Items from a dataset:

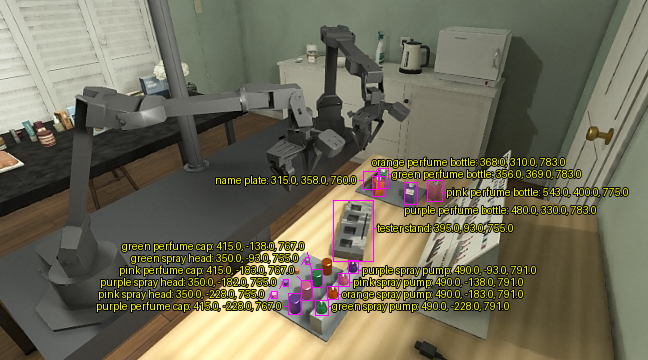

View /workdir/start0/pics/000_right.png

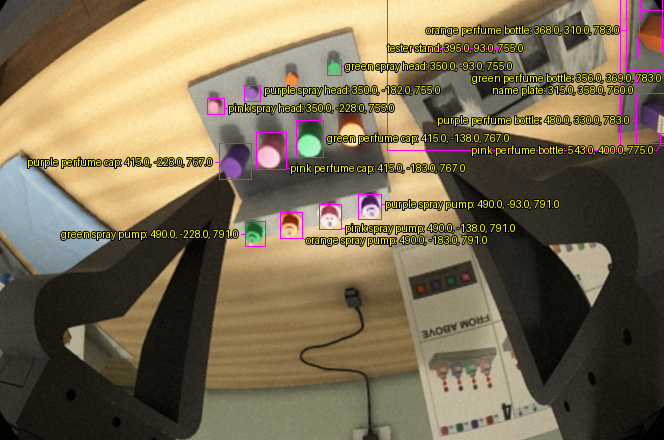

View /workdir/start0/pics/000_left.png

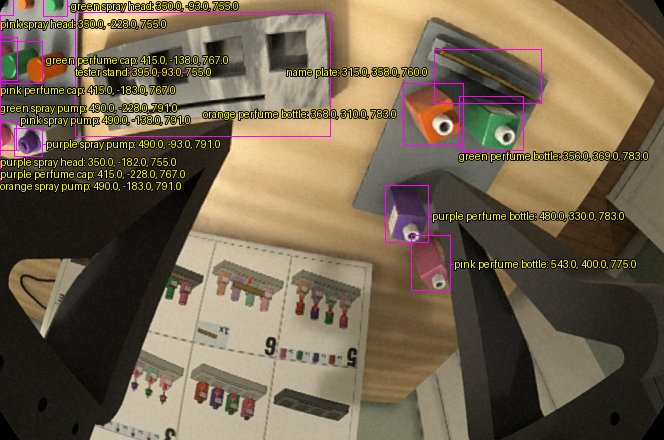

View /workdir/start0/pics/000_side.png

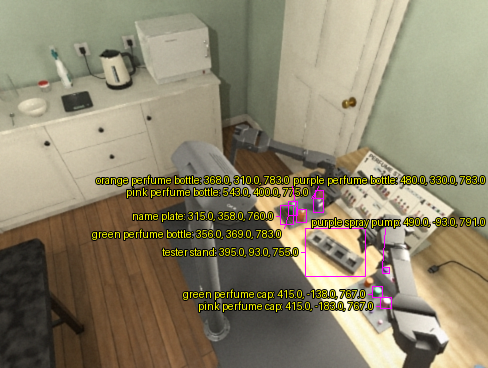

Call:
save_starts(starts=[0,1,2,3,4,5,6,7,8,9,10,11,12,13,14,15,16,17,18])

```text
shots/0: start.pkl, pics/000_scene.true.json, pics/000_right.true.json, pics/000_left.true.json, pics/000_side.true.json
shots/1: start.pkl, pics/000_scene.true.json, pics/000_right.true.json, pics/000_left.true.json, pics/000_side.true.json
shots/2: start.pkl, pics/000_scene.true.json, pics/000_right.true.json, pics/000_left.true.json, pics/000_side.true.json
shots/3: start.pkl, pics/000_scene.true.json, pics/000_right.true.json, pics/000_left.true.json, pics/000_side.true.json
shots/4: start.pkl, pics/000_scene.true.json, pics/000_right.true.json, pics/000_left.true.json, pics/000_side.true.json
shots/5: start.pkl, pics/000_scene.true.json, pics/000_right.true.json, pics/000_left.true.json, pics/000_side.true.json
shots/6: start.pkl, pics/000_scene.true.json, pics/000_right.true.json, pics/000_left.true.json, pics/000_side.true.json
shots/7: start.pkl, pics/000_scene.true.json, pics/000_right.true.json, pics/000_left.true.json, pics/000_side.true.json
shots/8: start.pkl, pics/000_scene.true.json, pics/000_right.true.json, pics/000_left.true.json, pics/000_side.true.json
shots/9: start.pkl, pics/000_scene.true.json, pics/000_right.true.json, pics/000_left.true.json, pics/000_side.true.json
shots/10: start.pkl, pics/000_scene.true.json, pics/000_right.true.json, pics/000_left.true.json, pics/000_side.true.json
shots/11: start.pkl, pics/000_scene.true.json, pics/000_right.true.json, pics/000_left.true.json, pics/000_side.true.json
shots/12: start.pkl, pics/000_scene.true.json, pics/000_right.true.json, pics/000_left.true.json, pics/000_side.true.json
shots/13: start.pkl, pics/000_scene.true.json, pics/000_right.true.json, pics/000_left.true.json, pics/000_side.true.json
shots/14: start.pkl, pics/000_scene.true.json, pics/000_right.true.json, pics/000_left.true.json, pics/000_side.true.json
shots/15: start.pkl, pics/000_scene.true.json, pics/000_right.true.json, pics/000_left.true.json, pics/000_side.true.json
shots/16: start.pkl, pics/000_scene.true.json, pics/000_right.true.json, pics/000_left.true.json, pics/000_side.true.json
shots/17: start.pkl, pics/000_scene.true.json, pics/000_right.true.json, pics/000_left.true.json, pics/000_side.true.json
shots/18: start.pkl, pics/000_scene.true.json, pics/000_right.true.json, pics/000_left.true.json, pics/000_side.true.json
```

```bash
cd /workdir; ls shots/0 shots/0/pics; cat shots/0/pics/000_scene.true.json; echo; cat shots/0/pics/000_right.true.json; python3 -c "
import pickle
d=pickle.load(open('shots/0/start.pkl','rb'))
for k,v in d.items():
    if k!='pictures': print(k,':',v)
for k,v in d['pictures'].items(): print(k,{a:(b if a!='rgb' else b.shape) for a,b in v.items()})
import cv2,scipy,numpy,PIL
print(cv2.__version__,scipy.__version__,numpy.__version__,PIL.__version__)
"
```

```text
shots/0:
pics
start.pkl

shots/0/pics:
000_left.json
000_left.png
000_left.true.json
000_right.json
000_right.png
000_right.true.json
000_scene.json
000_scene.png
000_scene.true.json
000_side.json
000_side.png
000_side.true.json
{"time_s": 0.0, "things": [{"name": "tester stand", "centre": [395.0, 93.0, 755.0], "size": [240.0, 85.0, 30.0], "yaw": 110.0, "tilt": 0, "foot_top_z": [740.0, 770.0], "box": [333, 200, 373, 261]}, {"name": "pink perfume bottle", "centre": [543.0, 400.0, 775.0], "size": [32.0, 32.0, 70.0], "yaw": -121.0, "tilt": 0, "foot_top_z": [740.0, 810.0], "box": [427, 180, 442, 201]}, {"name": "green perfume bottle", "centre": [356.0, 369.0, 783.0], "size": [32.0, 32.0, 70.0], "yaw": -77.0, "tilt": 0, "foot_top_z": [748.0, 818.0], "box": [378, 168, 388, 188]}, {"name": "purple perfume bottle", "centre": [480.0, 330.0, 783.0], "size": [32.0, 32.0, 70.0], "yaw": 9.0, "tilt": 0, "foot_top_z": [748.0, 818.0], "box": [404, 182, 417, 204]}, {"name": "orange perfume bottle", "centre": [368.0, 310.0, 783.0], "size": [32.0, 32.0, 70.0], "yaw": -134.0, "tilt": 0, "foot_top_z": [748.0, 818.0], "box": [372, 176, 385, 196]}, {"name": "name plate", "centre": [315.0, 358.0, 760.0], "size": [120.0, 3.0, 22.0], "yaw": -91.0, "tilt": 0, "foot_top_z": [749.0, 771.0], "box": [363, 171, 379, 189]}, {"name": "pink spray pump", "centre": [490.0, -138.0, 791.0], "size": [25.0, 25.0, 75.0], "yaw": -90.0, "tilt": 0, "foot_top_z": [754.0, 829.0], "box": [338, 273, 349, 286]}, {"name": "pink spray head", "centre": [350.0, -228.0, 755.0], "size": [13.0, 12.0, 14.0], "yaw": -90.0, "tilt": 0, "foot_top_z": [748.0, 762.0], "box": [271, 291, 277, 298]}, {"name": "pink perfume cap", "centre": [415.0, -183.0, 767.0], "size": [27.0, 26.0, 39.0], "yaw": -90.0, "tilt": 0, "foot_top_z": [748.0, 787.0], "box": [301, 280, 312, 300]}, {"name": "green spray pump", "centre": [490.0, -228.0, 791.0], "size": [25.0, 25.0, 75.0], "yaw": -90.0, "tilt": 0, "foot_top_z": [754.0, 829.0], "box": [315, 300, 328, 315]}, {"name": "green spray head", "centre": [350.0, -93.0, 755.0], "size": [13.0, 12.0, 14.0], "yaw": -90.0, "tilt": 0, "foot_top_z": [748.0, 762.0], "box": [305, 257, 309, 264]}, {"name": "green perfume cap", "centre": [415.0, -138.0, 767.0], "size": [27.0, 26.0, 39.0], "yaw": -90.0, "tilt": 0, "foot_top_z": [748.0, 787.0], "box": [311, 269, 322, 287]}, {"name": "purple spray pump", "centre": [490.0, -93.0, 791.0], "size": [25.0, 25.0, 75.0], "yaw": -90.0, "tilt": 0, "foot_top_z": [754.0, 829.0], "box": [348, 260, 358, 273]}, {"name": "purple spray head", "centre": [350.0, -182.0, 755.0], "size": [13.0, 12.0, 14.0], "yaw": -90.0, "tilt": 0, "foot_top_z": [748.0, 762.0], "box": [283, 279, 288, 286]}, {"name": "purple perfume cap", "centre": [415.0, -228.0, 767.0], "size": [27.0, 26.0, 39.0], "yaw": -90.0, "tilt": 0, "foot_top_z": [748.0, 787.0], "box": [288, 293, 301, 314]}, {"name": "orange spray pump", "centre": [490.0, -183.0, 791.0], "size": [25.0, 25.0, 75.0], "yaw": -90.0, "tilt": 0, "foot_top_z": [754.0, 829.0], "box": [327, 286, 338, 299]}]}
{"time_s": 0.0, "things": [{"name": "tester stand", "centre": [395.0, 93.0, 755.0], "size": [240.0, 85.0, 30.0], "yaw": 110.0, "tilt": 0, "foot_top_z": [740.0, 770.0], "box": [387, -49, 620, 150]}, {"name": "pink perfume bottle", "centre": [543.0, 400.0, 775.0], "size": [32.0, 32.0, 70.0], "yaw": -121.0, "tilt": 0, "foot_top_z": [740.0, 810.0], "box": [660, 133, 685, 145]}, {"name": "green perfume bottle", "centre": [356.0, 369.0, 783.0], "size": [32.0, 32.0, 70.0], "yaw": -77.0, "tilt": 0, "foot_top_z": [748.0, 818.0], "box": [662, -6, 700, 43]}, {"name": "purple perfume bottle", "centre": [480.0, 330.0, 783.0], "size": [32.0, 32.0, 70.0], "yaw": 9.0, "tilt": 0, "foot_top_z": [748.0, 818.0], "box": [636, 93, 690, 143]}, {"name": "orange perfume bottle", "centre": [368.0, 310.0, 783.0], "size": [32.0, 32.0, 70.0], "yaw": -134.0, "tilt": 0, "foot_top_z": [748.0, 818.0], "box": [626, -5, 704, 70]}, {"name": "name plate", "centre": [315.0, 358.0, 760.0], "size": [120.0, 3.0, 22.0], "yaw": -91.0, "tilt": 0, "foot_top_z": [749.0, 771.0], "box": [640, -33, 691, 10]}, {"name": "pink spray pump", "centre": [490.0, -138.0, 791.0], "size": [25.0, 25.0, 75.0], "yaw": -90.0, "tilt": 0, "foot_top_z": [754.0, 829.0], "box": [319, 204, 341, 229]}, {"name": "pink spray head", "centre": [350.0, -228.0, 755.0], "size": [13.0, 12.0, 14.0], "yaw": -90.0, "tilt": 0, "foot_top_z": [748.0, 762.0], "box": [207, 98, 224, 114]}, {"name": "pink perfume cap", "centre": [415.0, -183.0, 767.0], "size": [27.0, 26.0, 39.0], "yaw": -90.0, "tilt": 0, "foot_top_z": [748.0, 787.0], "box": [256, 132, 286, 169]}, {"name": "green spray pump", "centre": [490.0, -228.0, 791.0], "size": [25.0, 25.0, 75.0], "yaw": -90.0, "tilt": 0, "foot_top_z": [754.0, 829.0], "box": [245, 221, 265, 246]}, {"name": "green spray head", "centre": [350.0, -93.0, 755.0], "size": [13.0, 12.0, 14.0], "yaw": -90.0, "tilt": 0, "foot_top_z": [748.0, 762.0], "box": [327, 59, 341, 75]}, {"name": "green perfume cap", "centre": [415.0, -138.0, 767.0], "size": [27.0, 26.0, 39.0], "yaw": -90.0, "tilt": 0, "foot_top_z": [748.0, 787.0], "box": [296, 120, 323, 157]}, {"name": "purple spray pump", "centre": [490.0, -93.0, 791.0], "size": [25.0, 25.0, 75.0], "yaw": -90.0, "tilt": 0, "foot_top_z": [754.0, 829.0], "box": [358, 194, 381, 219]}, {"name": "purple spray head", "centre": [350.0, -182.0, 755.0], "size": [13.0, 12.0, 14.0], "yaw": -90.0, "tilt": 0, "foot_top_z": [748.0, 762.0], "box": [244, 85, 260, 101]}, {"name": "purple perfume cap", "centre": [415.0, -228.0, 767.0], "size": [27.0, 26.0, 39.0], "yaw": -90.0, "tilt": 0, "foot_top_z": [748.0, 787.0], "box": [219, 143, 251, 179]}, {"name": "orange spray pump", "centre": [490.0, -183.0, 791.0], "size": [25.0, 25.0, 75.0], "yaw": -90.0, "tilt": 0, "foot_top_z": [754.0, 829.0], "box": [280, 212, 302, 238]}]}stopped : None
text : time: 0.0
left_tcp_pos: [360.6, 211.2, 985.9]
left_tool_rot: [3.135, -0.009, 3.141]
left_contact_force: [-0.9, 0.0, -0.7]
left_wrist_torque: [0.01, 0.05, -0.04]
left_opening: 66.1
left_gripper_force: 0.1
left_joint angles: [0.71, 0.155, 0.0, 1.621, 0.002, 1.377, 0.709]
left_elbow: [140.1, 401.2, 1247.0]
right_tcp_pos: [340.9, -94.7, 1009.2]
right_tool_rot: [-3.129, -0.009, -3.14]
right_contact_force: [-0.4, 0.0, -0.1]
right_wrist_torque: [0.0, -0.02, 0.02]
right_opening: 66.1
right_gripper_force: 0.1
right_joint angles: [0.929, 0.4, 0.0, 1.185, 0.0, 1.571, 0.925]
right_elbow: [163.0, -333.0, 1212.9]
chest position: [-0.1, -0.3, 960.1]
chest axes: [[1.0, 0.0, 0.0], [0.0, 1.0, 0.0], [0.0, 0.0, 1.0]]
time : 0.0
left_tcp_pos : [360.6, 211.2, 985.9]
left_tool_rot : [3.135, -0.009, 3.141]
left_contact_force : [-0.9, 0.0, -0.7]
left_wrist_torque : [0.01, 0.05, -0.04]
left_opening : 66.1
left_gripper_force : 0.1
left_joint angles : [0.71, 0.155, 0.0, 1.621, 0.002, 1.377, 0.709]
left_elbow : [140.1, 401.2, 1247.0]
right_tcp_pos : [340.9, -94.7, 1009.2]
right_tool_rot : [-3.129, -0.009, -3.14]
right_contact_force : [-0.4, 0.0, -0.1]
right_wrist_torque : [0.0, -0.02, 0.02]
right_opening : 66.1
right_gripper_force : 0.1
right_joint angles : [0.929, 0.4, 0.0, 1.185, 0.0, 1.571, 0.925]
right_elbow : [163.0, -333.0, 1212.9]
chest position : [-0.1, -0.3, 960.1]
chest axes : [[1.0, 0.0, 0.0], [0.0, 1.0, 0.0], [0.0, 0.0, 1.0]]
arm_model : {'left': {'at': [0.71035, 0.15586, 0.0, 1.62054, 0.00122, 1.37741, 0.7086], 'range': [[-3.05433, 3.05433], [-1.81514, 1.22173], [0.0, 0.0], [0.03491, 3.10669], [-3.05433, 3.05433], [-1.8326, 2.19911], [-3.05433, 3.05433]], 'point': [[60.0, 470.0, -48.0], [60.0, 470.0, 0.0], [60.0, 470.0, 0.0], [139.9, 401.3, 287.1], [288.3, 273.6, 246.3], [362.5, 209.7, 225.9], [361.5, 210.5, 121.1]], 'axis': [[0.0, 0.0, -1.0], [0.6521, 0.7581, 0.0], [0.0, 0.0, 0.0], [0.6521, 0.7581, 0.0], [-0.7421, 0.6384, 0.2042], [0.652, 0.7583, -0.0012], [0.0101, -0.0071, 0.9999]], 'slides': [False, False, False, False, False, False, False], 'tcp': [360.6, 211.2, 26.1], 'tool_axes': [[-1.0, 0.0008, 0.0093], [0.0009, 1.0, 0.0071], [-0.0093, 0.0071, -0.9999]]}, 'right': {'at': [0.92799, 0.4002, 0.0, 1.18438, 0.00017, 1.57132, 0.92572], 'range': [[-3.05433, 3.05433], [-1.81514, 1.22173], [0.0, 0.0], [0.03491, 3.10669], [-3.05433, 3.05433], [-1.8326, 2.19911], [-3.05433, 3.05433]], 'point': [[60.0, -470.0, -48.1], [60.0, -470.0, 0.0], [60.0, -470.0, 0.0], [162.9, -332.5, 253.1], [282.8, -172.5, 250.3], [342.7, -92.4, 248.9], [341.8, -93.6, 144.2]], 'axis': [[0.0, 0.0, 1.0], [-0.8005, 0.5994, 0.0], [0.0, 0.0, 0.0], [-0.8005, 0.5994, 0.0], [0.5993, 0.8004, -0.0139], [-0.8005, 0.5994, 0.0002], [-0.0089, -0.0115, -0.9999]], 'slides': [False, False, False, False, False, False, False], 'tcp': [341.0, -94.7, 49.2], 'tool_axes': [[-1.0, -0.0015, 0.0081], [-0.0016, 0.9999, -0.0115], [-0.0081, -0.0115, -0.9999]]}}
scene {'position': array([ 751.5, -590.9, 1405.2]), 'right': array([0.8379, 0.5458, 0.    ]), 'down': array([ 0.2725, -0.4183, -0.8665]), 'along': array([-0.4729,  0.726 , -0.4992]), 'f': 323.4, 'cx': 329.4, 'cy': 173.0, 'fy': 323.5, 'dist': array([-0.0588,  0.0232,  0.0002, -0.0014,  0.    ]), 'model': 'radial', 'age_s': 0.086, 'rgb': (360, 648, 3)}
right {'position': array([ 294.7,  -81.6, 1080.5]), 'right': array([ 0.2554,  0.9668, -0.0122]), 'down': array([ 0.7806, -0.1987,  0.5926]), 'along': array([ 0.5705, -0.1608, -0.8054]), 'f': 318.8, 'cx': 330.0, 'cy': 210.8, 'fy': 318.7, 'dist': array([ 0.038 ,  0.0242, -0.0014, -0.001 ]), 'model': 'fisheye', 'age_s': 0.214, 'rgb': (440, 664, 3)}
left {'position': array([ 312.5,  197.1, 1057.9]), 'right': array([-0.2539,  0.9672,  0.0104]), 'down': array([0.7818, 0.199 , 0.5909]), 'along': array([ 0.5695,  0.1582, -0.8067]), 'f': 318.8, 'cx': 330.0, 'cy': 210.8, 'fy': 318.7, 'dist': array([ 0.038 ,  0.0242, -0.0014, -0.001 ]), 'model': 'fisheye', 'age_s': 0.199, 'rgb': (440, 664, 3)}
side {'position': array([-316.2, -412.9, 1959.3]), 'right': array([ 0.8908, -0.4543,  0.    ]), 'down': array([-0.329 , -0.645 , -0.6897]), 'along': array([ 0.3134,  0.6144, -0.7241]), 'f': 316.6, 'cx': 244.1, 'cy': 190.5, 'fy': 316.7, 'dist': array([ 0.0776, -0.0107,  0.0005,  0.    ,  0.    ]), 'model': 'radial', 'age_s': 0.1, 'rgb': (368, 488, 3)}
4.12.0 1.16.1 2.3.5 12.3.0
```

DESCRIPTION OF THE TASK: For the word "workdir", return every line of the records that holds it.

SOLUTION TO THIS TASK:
View /workdir/start0/pics/000_right.png
View /workdir/start0/pics/000_left.png
View /workdir/start0/pics/000_side.png
cd /workdir; ls shots/0 shots/0/pics; cat shots/0/pics/000_scene.true.json; echo; cat shots/0/pics/000_right.true.json; python3 -c "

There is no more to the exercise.